Setting the properties of the atoms

mass 1 1.0
pair_style lj/cut 3.0
pair_coeff * * 1.0 1.0

There is only one atom type and the mass is 1.0.

The pairwise interaction is set as cutoff Lennard-Jones potential with no Coulomb and the cutoff for atoms is at 3.0.

pair_coeff specifies the pairwise force field coefficients for one or more pairs of atom types and the asterisks mean all atom types.

$x_{i}$ and $v_{i}$ are being specified, so velocity Verlet Algorithm will be used.

Running the simulation

It will be better to replace the text string with a value needed rather than define it directly.

Checking equilibration

Figure 5: Total energy against time for 0.001 timestep	Figure 6: Temperature against time for 0.001 timestep	Figure 7: Pressure against time for 0.001 timestep

The simulation reaches equilibrium at about t=0.3 and the total energy at equilibrium is about -3.18(in reduced unit).

The pressure and temperature of the system also reach a constant average value with fluctuations, which is 2.6 and 1.3 respectively.
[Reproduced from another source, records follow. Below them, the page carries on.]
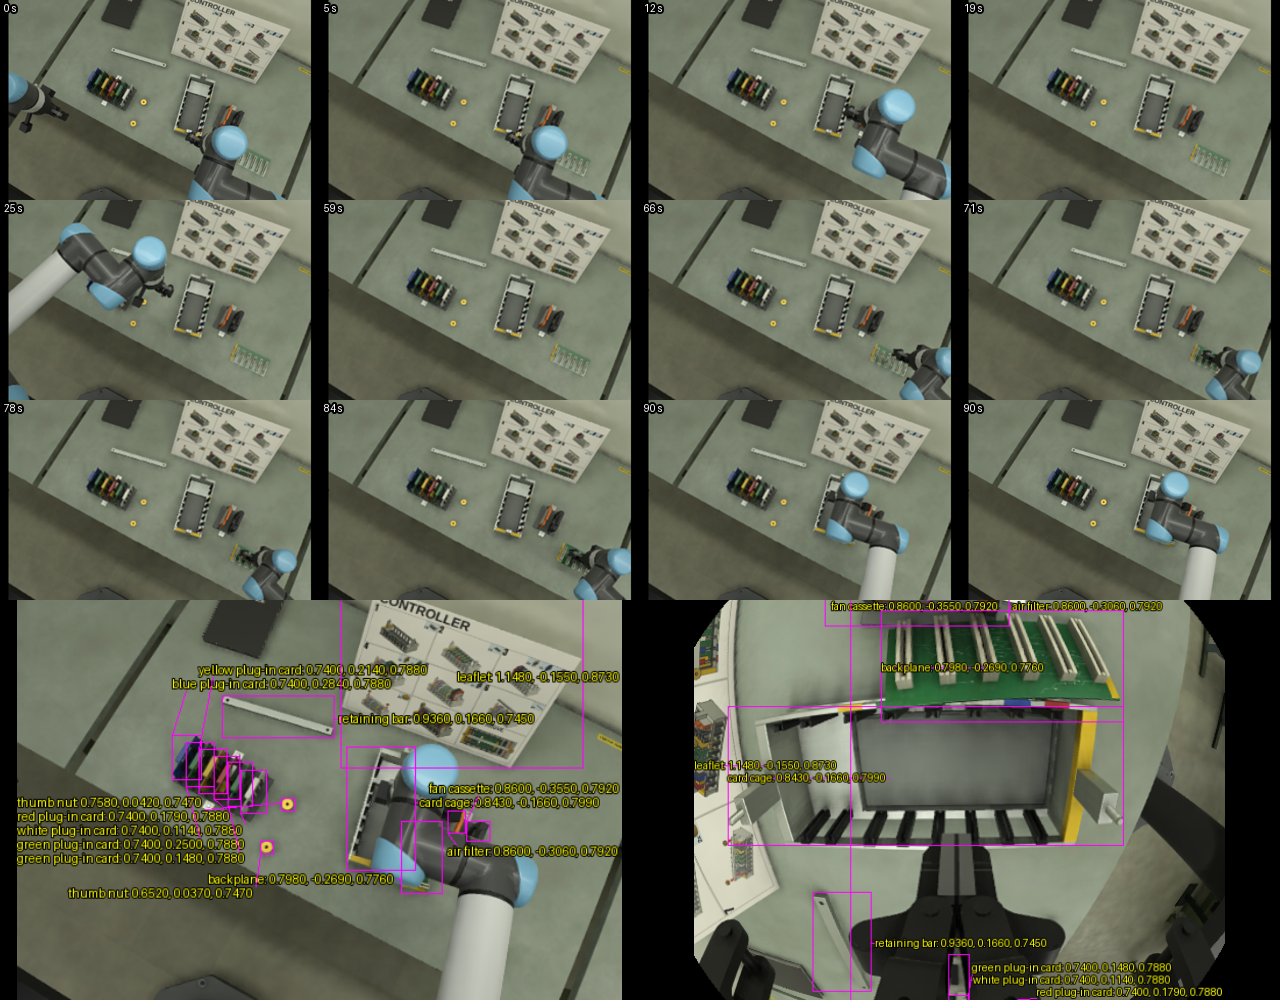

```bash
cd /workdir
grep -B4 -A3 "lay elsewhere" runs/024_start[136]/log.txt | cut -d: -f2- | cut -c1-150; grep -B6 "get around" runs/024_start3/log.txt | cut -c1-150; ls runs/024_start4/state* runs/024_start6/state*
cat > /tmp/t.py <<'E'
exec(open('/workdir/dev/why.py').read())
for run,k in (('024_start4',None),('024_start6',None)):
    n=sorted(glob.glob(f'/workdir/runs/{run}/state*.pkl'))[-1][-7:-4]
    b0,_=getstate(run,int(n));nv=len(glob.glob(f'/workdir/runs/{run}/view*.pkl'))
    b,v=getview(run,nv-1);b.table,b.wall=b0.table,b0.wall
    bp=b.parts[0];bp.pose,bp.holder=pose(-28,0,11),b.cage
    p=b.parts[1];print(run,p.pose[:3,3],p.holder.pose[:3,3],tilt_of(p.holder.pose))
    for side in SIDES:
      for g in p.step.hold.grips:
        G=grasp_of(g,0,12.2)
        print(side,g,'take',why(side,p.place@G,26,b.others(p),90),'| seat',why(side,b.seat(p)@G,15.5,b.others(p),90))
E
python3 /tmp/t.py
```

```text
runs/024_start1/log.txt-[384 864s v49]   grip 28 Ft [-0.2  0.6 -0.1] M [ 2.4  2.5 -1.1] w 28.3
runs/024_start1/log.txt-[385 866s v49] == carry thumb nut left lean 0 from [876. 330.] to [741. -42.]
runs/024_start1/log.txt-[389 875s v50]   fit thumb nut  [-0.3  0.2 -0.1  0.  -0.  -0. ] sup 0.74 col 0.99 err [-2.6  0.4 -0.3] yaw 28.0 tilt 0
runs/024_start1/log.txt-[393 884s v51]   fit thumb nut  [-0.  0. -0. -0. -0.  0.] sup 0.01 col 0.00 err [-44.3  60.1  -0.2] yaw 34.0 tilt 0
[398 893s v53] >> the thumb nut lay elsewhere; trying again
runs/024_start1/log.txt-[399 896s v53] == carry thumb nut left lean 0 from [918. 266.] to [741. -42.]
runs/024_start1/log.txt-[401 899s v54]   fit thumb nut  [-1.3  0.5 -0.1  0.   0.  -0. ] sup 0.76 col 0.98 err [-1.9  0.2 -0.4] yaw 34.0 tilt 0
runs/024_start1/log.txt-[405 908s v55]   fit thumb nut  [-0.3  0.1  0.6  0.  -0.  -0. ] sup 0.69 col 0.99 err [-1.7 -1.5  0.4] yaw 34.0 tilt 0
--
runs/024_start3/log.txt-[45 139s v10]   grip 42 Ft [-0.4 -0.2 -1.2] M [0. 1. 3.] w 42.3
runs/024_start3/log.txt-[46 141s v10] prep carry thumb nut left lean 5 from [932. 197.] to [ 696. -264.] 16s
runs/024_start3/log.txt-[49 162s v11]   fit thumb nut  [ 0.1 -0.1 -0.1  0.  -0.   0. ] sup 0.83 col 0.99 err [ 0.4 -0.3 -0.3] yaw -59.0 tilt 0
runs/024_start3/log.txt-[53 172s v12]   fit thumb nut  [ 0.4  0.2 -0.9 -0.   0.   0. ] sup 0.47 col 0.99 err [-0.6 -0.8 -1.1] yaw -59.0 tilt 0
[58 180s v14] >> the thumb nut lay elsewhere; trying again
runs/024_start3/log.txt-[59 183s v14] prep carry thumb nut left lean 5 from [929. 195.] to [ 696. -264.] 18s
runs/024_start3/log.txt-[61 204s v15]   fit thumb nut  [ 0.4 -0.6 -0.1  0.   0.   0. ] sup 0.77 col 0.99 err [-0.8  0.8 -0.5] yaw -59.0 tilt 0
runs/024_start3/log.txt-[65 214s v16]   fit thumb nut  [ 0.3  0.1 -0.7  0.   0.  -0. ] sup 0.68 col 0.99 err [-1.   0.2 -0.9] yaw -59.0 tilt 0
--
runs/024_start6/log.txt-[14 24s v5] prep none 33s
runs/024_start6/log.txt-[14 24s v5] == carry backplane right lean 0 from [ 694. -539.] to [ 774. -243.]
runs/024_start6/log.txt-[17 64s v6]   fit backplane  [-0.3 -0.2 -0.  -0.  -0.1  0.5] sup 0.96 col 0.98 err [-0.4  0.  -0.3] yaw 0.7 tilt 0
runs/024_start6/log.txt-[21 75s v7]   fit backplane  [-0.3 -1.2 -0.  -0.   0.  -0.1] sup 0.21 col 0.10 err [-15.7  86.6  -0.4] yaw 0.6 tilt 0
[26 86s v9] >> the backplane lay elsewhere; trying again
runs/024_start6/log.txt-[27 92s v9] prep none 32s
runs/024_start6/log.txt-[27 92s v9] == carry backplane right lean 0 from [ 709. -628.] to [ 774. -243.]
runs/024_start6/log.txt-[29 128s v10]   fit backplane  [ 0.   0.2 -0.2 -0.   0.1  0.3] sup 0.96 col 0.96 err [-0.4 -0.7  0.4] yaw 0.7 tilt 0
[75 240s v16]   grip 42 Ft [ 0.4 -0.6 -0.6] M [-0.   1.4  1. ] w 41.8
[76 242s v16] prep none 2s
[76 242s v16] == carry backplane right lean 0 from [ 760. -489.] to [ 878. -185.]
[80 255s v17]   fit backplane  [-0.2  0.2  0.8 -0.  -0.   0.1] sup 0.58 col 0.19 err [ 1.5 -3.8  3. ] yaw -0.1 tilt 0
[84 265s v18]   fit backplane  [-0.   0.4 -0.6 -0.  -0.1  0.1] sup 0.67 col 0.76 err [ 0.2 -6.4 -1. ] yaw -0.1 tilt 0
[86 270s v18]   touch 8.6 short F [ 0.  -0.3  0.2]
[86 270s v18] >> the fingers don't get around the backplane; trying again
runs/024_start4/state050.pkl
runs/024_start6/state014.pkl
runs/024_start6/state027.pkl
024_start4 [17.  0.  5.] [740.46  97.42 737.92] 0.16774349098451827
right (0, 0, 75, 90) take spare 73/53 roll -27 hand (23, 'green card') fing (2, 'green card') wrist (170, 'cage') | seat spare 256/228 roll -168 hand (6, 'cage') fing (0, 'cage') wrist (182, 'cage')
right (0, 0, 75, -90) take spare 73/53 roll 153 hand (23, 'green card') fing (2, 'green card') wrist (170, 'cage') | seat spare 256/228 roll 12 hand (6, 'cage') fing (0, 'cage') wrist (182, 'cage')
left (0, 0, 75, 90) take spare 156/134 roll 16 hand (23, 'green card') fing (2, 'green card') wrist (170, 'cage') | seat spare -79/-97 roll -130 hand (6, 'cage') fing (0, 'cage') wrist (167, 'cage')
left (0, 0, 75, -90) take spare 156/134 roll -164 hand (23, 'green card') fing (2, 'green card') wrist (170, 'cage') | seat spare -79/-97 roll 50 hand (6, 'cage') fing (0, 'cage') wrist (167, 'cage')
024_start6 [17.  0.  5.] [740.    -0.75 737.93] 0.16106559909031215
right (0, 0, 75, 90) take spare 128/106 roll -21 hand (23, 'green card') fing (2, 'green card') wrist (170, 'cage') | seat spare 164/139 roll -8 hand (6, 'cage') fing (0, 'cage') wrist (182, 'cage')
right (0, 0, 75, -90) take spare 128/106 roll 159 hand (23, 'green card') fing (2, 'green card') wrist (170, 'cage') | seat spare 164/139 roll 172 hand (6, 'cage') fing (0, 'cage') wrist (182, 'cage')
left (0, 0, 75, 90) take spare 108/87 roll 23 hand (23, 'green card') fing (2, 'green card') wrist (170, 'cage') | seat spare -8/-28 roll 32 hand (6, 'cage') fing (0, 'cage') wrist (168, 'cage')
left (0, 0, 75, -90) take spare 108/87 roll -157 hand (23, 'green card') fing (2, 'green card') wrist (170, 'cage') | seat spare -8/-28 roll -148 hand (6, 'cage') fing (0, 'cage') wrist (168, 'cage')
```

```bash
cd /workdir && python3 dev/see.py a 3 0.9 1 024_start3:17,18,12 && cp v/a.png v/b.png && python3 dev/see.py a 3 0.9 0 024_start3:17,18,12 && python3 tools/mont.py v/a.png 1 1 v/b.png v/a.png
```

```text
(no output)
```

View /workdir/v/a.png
Of the five timesteps used, 0.0025 is the largest to give acceptable results. It gives the most similar results as 0.001 timestep. 0.015 is a particularly bad choice because the simulation does not reach an equilibrium and the total energy keeps increasing.
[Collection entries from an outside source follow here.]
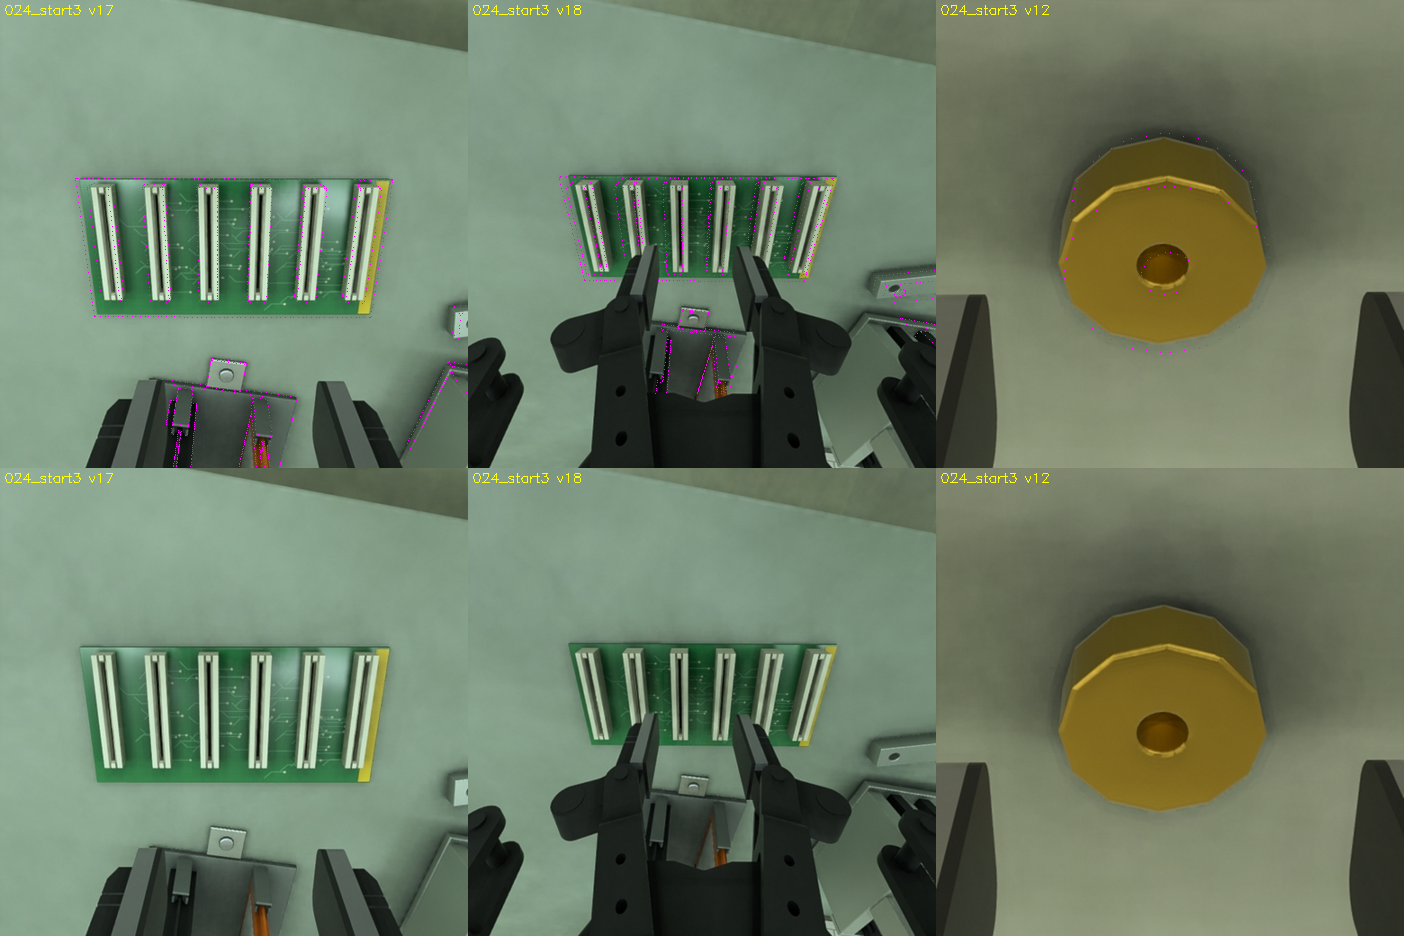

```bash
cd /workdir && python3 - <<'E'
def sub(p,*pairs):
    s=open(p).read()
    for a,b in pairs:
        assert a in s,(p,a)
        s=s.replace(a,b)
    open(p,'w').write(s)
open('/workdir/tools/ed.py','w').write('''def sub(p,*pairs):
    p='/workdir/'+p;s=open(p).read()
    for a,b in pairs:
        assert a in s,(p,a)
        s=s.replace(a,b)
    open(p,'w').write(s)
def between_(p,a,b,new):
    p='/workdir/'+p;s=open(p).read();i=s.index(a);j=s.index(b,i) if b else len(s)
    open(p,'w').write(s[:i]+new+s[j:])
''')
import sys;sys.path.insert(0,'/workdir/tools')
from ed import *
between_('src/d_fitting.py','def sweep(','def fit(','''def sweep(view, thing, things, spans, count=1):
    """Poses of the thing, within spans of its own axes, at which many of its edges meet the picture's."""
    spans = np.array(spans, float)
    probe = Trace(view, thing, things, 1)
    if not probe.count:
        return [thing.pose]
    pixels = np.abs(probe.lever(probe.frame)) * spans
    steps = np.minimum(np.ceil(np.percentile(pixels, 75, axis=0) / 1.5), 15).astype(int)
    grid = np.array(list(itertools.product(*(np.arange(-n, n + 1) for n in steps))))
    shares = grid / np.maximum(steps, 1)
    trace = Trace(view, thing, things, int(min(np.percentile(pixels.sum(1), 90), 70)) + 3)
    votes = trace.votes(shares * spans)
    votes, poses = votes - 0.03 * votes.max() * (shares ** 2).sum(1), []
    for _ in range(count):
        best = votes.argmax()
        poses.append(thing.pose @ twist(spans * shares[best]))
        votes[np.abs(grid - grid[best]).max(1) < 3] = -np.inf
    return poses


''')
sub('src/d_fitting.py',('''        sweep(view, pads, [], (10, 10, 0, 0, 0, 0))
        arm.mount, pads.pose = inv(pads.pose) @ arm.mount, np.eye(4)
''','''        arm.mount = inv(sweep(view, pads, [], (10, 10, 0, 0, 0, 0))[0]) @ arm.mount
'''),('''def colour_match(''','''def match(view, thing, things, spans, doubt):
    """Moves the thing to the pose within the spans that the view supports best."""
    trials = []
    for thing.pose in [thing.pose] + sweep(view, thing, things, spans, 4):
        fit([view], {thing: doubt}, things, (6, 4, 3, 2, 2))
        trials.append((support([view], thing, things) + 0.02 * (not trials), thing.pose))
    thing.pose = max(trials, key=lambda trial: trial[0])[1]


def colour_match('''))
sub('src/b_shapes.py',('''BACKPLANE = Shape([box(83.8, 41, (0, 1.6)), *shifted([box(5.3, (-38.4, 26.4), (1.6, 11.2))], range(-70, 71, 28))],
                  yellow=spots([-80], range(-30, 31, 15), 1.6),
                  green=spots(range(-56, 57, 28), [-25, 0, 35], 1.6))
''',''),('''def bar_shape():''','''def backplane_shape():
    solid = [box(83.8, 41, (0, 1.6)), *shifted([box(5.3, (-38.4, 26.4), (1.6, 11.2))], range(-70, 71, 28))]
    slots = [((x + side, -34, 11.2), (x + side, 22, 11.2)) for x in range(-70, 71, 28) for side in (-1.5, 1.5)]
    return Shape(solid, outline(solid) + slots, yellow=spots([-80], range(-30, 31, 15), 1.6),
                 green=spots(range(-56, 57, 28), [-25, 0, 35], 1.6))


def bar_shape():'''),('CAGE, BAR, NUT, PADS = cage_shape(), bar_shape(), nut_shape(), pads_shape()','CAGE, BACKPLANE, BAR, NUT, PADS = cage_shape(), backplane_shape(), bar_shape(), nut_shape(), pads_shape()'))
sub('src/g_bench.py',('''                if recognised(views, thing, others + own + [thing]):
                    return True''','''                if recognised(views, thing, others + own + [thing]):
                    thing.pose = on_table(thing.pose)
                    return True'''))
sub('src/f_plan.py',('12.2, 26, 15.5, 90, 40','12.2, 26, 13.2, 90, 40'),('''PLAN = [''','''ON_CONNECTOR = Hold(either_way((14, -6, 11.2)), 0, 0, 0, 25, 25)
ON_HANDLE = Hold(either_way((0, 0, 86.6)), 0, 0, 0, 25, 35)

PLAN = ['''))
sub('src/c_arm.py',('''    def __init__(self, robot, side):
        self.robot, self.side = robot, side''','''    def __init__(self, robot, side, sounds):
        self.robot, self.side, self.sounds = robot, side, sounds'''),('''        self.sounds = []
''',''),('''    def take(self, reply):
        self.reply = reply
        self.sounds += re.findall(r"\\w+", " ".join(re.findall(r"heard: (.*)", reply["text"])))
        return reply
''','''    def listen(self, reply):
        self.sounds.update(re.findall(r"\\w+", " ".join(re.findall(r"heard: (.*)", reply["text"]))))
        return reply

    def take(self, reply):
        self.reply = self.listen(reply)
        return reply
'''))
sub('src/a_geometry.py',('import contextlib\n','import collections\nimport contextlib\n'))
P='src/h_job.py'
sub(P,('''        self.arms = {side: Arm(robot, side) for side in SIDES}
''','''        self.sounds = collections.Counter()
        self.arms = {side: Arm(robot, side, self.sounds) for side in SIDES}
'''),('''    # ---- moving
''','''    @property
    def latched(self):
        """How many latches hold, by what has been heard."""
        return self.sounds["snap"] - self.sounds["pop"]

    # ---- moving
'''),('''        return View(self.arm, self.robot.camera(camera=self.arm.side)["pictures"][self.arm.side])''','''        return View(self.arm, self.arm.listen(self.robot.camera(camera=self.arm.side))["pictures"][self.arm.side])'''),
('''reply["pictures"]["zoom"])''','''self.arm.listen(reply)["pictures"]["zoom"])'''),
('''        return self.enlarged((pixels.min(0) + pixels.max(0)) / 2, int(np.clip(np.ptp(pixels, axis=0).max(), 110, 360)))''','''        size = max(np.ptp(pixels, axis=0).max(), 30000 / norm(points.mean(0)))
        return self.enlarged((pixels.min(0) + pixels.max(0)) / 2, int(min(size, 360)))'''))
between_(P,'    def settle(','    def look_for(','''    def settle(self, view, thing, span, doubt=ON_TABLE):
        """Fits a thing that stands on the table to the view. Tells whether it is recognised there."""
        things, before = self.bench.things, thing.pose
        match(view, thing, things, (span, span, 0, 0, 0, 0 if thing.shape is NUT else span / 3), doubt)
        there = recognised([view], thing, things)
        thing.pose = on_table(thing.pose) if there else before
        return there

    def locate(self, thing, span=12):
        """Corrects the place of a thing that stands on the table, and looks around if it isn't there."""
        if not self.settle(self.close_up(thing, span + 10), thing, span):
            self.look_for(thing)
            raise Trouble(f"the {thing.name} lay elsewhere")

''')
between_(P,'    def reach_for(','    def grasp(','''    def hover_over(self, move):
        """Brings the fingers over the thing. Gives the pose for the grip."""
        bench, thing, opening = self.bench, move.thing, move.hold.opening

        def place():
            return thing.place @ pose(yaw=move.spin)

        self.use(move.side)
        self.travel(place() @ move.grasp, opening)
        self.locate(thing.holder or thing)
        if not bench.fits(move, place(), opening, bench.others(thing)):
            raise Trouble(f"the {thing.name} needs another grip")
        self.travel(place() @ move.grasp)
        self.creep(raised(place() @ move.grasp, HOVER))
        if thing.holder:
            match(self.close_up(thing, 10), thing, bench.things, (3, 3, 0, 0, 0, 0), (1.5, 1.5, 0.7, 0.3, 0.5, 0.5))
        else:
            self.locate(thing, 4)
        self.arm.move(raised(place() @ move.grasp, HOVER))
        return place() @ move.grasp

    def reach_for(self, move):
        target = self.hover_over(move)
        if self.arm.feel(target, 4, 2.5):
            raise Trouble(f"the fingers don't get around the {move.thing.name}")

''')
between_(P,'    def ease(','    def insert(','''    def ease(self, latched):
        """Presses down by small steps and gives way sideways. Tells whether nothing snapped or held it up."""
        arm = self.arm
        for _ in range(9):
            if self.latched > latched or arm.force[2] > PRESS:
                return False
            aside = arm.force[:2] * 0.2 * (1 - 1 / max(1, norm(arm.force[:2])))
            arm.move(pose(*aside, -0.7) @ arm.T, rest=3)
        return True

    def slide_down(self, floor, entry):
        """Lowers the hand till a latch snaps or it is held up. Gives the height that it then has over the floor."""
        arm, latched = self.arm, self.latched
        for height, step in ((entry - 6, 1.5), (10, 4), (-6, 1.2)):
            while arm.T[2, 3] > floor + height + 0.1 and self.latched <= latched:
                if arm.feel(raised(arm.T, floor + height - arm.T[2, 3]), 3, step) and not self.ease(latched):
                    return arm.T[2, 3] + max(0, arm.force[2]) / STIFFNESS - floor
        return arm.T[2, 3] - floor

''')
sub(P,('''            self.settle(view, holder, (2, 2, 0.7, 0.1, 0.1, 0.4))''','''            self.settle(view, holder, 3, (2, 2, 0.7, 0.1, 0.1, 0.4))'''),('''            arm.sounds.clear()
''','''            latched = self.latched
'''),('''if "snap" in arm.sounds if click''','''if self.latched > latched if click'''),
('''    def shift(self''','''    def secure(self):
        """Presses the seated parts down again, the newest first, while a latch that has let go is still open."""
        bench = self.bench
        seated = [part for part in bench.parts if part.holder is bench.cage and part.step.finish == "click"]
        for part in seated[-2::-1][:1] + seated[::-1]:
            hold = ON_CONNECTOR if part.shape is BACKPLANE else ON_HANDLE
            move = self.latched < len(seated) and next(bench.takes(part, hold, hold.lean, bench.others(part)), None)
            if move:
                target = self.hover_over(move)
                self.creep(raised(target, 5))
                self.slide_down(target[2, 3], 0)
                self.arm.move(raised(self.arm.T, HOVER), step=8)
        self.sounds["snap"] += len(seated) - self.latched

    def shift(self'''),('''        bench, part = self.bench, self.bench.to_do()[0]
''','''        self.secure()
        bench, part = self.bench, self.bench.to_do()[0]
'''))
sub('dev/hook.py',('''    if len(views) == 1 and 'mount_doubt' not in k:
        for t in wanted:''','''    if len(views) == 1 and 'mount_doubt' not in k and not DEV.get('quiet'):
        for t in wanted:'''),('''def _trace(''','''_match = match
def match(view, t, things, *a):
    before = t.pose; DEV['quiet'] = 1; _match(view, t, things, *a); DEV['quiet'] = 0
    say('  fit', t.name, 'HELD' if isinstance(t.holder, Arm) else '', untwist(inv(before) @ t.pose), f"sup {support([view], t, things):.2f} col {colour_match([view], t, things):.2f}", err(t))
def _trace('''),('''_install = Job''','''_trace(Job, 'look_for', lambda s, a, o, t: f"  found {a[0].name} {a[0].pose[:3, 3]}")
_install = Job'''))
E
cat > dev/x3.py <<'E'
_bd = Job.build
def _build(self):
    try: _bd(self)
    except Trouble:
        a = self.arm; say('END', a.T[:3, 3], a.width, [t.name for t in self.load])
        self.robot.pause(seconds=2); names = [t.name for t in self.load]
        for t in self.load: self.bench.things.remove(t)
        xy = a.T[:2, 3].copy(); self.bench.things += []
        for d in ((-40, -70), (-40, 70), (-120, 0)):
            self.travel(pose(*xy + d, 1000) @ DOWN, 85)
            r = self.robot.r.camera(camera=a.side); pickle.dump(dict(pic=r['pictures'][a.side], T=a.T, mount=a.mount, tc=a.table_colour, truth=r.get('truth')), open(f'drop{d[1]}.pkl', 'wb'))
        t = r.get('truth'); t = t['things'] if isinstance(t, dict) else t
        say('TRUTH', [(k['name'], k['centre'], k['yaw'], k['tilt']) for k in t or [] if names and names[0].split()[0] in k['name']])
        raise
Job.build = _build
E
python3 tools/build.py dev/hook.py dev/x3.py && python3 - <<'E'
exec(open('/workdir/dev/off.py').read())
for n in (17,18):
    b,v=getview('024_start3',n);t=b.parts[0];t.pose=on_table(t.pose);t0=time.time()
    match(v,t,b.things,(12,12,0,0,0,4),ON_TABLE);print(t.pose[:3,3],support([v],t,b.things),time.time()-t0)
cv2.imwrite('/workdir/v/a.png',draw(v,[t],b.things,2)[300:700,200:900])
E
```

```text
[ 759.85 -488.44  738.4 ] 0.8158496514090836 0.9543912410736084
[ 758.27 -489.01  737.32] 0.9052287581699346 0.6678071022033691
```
Temperature and Pressure Control

Thermostats and Barostats

In our system with $N$ atoms each with 3 degrees of freedom:

E_{K} = \frac{3}{2} N k_{B} T

\frac{1}{2} \sum_{i} m_{i} v_{i}^{2} = \frac{3}{2} N k_{B} T

In order to get our target temperature $𝔗$ , every velocity can be multiplied by a constant factor $γ$ :

\frac{1}{2} \sum_{i} m_{i} (v_{i} γ)^{2} = \frac{3}{2} N k_{B} 𝔗

This equation can be simplified as below:

γ^{2} \frac{1}{2} \sum_{i} m_{i} v_{i}^{2} = \frac{3}{2} N k_{B} 𝔗

γ^{2} \frac{3}{2} N k_{B} T = \frac{3}{2} N k_{B} 𝔗

γ^{2} T = 𝔗

γ = \sqrt{\frac{𝔗}{T}}

Examining the Input Script

fix aves all ave/time 100 1000 100000 v_dens v_temp v_press v_dens2 v_temp2 v_press2
run 100000

The Nevery, Nrepeat, and Nfreq arguments (100, 1000, 10000 in this case) specify on what timesteps the input values will be used in order to contribute to the average. The final averaged quantities are generated on timesteps that are a multiple of Nfreq. The average is over Nrepeat quantities, computed in the preceding portion of the simulation every Nevery timesteps.

The values will be sampled for the average every 100 timesteps and there are 1000 measurements contribute to the average.Then values on timesteps 100, 200, ... 100000 will be used to compute the final average on timestep 100000.

The timestep is 0.0025 and the simulation is run over 100000 timesteps, so the total time of simulation should be 250.

Plotting the Equations of State

10 simulations was run at 5 different temperatures (T=2.0, 3.0, 4.0, 5.0, 6.0) and 2 different pressures (P=2.6, 3.0) at 0.0025 timestep as it shows the best results in last section.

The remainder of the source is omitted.